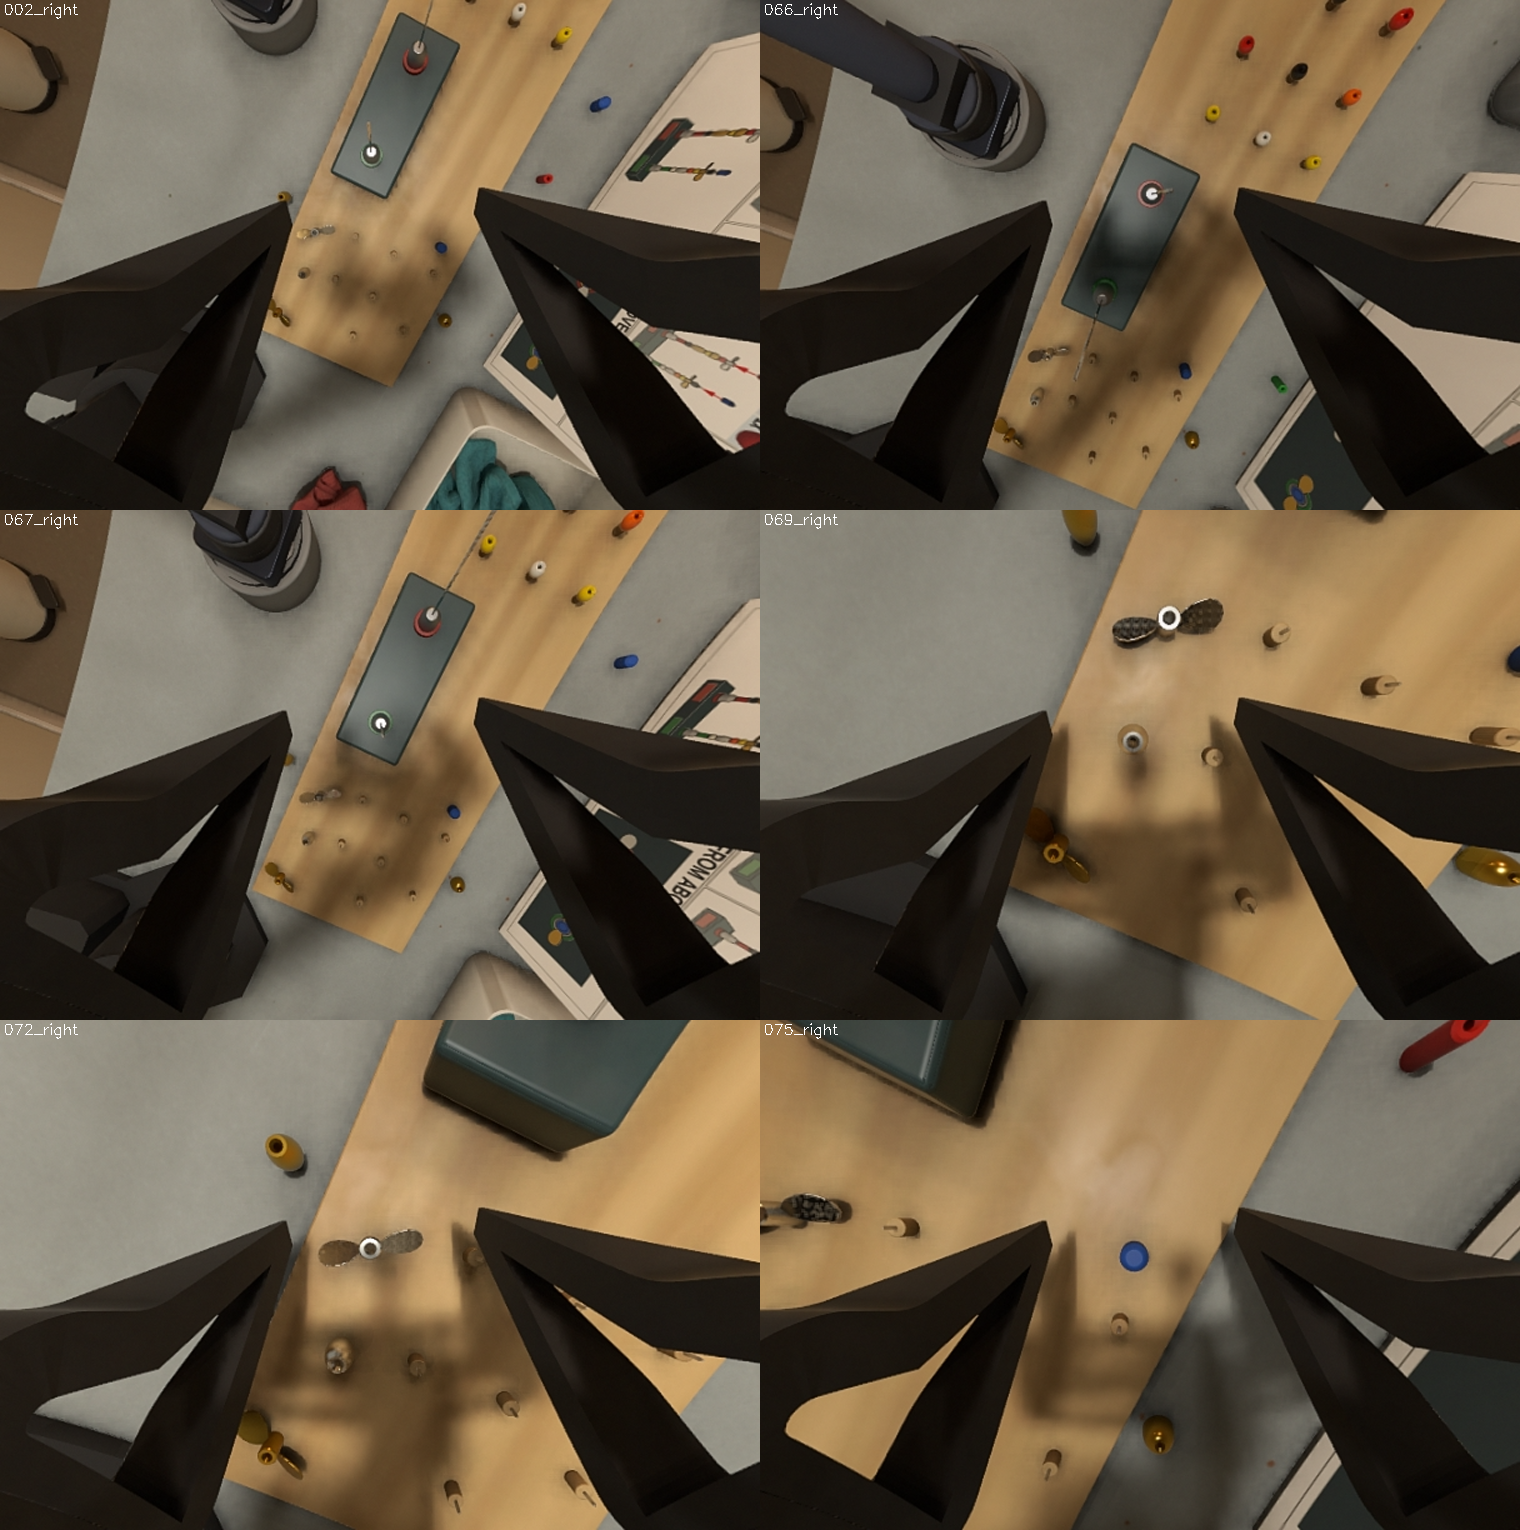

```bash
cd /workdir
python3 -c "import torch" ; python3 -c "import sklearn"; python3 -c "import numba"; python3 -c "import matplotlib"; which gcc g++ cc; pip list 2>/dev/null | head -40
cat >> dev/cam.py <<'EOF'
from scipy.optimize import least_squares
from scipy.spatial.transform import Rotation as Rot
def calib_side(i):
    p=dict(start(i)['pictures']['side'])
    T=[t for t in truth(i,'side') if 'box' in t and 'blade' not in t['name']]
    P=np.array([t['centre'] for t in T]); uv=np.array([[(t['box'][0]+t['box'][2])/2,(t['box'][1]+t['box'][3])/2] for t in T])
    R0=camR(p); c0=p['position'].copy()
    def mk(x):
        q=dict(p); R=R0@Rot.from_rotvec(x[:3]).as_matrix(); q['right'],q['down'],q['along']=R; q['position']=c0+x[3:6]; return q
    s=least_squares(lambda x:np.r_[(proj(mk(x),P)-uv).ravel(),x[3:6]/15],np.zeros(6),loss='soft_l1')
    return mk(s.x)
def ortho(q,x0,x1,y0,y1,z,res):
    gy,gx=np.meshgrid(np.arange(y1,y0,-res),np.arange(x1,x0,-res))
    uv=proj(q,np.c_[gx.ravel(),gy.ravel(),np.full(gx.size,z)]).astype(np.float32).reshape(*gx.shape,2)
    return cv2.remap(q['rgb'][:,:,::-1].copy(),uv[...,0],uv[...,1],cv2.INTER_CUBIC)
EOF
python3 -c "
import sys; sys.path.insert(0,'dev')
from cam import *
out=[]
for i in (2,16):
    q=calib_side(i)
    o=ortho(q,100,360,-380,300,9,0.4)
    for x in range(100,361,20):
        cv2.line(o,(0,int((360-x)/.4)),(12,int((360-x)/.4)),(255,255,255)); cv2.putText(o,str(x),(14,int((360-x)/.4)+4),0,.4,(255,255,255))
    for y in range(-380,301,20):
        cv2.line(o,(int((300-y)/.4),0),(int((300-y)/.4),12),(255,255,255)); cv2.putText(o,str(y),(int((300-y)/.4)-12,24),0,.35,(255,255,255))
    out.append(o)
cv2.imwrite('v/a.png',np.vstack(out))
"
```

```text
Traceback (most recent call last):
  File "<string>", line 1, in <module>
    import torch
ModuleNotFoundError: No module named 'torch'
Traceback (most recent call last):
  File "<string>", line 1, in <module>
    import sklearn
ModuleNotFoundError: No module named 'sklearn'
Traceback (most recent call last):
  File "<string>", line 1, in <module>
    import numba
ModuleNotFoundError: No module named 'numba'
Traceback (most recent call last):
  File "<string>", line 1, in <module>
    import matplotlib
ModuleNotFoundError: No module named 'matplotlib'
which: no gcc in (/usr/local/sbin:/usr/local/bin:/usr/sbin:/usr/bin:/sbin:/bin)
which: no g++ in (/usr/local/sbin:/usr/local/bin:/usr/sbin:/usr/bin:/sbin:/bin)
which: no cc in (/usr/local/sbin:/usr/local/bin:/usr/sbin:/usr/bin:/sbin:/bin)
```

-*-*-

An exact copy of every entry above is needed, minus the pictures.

```bash
cd /workdir
python3 -c "import torch" ; python3 -c "import sklearn"; python3 -c "import numba"; python3 -c "import matplotlib"; which gcc g++ cc; pip list 2>/dev/null | head -40
cat >> dev/cam.py <<'EOF'
from scipy.optimize import least_squares
from scipy.spatial.transform import Rotation as Rot
def calib_side(i):
    p=dict(start(i)['pictures']['side'])
    T=[t for t in truth(i,'side') if 'box' in t and 'blade' not in t['name']]
    P=np.array([t['centre'] for t in T]); uv=np.array([[(t['box'][0]+t['box'][2])/2,(t['box'][1]+t['box'][3])/2] for t in T])
    R0=camR(p); c0=p['position'].copy()
    def mk(x):
        q=dict(p); R=R0@Rot.from_rotvec(x[:3]).as_matrix(); q['right'],q['down'],q['along']=R; q['position']=c0+x[3:6]; return q
    s=least_squares(lambda x:np.r_[(proj(mk(x),P)-uv).ravel(),x[3:6]/15],np.zeros(6),loss='soft_l1')
    return mk(s.x)
def ortho(q,x0,x1,y0,y1,z,res):
    gy,gx=np.meshgrid(np.arange(y1,y0,-res),np.arange(x1,x0,-res))
    uv=proj(q,np.c_[gx.ravel(),gy.ravel(),np.full(gx.size,z)]).astype(np.float32).reshape(*gx.shape,2)
    return cv2.remap(q['rgb'][:,:,::-1].copy(),uv[...,0],uv[...,1],cv2.INTER_CUBIC)
EOF
python3 -c "
import sys; sys.path.insert(0,'dev')
from cam import *
out=[]
for i in (2,16):
    q=calib_side(i)
    o=ortho(q,100,360,-380,300,9,0.4)
    for x in range(100,361,20):
        cv2.line(o,(0,int((360-x)/.4)),(12,int((360-x)/.4)),(255,255,255)); cv2.putText(o,str(x),(14,int((360-x)/.4)+4),0,.4,(255,255,255))
    for y in range(-380,301,20):
        cv2.line(o,(int((300-y)/.4),0),(int((300-y)/.4),12),(255,255,255)); cv2.putText(o,str(y),(int((300-y)/.4)-12,24),0,.35,(255,255,255))
    out.append(o)
cv2.imwrite('v/a.png',np.vstack(out))
"
```

```text
Traceback (most recent call last):
  File "<string>", line 1, in <module>
    import torch
ModuleNotFoundError: No module named 'torch'
Traceback (most recent call last):
  File "<string>", line 1, in <module>
    import sklearn
ModuleNotFoundError: No module named 'sklearn'
Traceback (most recent call last):
  File "<string>", line 1, in <module>
    import numba
ModuleNotFoundError: No module named 'numba'
Traceback (most recent call last):
  File "<string>", line 1, in <module>
    import matplotlib
ModuleNotFoundError: No module named 'matplotlib'
which: no gcc in (/usr/local/sbin:/usr/local/bin:/usr/sbin:/usr/bin:/sbin:/bin)
which: no g++ in (/usr/local/sbin:/usr/local/bin:/usr/sbin:/usr/bin:/sbin:/bin)
which: no cc in (/usr/local/sbin:/usr/local/bin:/usr/sbin:/usr/bin:/sbin:/bin)
```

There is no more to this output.